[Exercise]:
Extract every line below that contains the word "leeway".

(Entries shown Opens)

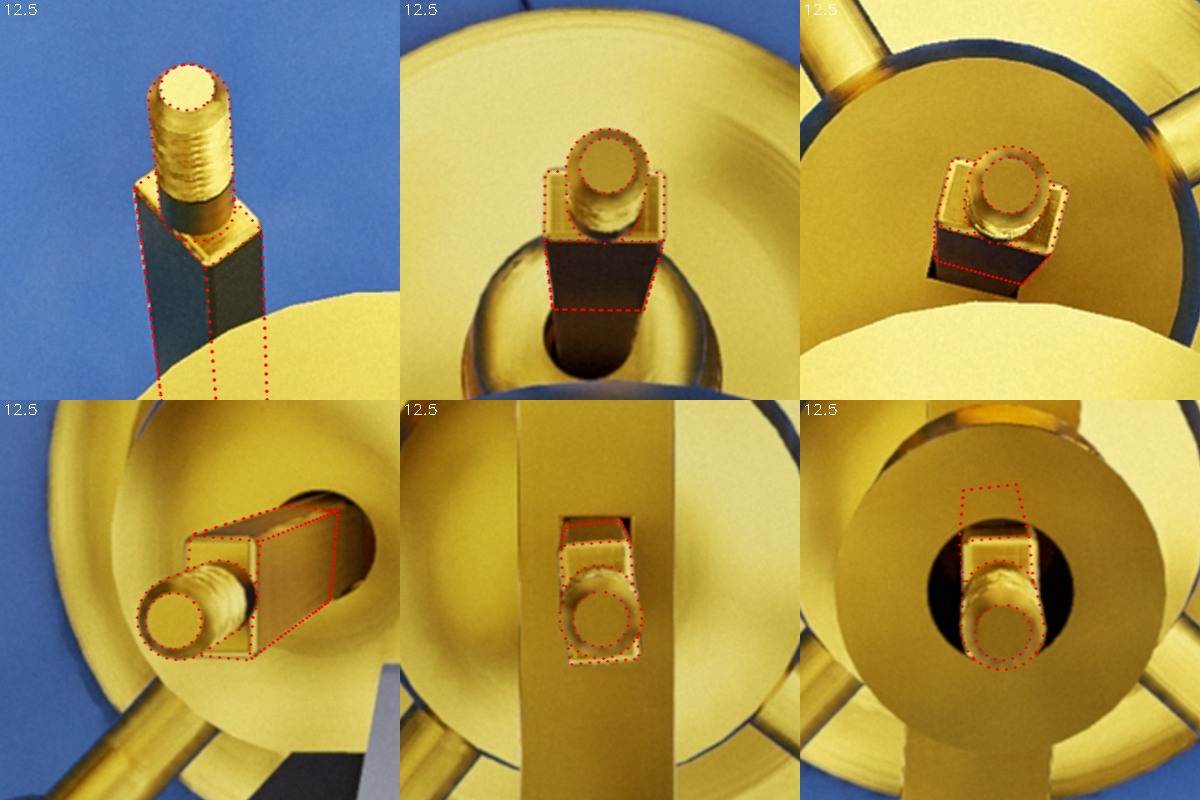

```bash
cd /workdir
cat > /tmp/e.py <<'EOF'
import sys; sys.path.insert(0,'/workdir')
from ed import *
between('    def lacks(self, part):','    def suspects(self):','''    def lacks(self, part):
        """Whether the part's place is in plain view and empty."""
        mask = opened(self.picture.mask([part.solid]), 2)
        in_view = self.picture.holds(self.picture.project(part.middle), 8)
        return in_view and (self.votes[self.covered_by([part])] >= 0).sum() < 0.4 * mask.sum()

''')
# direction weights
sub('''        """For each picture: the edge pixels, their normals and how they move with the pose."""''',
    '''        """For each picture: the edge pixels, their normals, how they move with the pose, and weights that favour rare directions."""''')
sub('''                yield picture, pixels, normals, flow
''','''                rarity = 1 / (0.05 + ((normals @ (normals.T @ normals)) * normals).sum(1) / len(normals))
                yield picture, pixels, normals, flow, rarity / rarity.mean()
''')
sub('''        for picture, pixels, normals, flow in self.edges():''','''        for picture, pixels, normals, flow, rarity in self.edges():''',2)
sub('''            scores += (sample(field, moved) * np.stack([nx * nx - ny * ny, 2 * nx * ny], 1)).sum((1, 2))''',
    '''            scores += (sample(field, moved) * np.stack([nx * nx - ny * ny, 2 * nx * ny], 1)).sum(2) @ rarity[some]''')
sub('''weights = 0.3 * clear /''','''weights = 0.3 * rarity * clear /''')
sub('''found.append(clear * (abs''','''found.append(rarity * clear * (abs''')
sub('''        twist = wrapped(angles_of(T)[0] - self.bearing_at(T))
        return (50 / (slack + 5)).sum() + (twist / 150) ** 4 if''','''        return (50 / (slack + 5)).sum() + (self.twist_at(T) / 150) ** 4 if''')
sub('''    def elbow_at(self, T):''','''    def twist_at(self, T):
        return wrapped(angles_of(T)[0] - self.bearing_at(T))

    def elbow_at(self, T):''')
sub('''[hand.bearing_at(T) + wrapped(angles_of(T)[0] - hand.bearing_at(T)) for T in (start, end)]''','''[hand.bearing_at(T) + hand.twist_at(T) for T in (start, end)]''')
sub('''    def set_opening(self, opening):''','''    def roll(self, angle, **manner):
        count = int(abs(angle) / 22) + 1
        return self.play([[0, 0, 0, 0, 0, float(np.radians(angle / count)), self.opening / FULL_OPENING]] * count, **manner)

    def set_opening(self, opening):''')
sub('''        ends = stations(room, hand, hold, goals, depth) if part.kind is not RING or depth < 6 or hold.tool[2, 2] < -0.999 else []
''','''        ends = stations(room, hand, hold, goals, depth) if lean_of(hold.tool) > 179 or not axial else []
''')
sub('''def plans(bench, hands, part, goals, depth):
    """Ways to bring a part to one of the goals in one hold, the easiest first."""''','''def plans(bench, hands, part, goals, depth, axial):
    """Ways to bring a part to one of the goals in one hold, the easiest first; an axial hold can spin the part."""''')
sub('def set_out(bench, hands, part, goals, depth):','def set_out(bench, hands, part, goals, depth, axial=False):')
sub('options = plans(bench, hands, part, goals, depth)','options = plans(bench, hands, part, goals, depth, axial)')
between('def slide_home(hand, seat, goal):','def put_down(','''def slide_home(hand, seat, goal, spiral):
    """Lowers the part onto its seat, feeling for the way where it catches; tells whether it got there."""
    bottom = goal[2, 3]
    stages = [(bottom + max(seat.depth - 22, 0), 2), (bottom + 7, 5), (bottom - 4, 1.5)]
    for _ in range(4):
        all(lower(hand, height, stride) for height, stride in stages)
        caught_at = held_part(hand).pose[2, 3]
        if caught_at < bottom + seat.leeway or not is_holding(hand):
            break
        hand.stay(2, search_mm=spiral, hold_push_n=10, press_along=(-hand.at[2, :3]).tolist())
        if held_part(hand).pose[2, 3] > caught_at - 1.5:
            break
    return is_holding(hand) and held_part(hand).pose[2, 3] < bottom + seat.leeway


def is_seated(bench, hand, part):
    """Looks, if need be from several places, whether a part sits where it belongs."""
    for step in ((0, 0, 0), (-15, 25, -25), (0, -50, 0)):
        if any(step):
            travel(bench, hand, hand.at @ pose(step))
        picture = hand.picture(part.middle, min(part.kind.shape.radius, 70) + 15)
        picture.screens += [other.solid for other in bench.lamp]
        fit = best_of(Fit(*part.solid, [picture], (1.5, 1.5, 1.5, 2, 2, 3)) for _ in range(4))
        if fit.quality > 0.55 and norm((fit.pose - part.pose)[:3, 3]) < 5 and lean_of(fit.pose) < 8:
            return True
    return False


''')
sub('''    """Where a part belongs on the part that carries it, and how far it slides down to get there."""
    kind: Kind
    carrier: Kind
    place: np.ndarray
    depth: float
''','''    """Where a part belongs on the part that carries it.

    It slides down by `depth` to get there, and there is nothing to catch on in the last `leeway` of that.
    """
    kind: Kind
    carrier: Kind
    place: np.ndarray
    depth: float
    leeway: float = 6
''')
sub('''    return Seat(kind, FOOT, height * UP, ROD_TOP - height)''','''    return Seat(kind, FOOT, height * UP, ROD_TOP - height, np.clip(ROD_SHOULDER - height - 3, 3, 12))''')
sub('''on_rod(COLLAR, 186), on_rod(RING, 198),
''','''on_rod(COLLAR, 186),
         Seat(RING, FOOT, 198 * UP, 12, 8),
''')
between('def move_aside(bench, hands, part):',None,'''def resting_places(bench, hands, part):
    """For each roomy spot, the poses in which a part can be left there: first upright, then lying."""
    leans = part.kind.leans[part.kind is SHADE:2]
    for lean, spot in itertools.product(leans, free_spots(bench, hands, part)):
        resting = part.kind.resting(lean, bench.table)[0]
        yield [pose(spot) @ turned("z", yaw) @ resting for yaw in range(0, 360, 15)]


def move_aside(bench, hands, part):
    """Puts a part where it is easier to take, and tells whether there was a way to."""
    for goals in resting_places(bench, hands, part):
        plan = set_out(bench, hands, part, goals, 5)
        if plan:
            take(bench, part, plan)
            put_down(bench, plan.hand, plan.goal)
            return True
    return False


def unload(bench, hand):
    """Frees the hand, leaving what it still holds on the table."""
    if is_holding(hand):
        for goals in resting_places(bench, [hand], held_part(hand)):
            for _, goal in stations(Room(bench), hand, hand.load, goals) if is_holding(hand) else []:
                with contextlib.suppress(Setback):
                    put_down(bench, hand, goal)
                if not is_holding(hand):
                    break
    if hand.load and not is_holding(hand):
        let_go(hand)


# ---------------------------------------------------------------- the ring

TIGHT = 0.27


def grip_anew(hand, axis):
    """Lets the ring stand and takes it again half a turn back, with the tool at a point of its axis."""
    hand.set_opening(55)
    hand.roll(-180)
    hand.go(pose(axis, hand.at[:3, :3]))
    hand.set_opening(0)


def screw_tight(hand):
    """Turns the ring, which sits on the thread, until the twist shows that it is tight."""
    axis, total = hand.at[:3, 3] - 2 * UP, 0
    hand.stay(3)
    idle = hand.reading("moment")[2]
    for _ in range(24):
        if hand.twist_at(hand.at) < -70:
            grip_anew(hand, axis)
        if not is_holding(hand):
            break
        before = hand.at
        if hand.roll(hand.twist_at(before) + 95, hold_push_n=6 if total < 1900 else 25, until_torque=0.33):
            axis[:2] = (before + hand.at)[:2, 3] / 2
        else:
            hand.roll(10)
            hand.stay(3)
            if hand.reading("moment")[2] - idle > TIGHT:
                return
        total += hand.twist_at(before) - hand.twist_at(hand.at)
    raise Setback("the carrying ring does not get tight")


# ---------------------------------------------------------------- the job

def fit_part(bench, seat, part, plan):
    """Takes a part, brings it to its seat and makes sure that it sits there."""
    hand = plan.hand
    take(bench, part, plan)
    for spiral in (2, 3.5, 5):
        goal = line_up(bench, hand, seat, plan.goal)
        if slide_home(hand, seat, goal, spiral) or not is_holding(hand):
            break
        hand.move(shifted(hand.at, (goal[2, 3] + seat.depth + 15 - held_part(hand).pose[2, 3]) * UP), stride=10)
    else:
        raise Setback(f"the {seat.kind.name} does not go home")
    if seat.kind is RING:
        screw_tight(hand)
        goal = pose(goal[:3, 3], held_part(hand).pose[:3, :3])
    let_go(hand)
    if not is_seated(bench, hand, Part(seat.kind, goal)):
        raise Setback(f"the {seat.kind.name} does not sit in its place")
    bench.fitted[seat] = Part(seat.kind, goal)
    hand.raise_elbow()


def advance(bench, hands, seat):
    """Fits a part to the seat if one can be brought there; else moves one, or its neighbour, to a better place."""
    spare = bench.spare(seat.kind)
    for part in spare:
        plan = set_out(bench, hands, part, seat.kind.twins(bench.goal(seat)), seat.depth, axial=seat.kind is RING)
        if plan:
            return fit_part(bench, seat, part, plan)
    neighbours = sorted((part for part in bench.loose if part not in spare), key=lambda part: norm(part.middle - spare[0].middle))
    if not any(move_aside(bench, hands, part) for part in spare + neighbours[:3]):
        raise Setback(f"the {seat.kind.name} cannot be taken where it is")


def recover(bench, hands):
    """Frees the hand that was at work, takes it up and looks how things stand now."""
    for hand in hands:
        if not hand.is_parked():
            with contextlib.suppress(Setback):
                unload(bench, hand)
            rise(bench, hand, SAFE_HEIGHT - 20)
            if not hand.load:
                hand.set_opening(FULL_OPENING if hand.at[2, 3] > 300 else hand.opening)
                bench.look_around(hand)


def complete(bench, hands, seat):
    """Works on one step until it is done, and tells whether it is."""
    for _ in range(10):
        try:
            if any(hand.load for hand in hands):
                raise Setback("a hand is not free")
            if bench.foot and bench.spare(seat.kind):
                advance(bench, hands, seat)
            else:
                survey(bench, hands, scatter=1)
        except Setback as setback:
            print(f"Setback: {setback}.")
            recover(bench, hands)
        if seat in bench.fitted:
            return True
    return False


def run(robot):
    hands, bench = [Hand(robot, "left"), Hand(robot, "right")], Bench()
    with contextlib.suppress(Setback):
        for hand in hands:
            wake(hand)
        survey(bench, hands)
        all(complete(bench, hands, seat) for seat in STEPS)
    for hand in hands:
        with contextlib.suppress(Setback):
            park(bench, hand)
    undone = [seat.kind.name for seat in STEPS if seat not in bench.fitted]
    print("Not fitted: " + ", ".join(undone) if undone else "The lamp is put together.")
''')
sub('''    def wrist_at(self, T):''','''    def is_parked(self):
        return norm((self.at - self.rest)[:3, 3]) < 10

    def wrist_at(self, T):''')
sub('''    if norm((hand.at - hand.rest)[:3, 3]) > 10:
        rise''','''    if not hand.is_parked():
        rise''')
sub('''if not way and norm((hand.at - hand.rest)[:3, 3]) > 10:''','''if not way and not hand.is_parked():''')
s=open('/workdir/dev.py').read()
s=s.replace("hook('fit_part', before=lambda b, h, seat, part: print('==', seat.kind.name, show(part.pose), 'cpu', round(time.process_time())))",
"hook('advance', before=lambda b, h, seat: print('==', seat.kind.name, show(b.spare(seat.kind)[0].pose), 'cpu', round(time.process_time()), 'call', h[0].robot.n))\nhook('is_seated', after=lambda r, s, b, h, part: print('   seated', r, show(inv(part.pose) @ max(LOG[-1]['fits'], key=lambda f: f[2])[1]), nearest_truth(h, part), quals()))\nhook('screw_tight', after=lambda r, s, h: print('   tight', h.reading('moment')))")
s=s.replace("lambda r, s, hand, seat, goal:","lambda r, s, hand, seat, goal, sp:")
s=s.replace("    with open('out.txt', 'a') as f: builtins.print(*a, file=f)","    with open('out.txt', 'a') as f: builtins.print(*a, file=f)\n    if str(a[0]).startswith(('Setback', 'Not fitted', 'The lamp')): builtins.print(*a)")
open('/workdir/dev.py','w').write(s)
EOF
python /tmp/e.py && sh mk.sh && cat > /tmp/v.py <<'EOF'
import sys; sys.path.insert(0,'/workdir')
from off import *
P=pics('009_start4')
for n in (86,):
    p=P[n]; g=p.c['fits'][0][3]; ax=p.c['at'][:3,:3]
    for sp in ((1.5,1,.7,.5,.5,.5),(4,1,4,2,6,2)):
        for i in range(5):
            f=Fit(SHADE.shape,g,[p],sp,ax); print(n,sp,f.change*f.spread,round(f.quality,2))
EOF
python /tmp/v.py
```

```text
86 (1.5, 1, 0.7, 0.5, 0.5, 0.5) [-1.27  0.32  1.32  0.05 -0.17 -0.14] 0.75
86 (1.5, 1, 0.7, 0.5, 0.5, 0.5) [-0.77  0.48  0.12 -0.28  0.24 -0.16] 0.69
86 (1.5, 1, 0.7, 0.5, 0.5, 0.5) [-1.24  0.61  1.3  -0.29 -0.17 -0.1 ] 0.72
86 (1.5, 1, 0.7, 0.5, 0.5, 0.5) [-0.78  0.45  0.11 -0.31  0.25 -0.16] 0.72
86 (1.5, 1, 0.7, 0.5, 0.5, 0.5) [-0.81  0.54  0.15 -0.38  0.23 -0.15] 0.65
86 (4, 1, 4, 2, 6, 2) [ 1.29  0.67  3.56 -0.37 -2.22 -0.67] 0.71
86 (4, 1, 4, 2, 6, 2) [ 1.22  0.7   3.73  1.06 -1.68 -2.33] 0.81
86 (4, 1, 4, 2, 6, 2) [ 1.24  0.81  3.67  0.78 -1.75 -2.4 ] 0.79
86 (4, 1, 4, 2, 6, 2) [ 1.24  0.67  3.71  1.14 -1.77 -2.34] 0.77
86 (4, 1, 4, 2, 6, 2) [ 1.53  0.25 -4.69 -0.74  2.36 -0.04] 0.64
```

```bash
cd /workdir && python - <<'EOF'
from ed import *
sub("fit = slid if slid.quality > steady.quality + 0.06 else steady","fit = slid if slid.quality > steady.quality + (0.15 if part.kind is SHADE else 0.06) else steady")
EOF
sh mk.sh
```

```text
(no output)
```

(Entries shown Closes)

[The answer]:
        if caught_at < bottom + seat.leeway or not is_holding(hand):
    return is_holding(hand) and held_part(hand).pose[2, 3] < bottom + seat.leeway
    It slides down by `depth` to get there, and there is nothing to catch on in the last `leeway` of that.
    leeway: float = 6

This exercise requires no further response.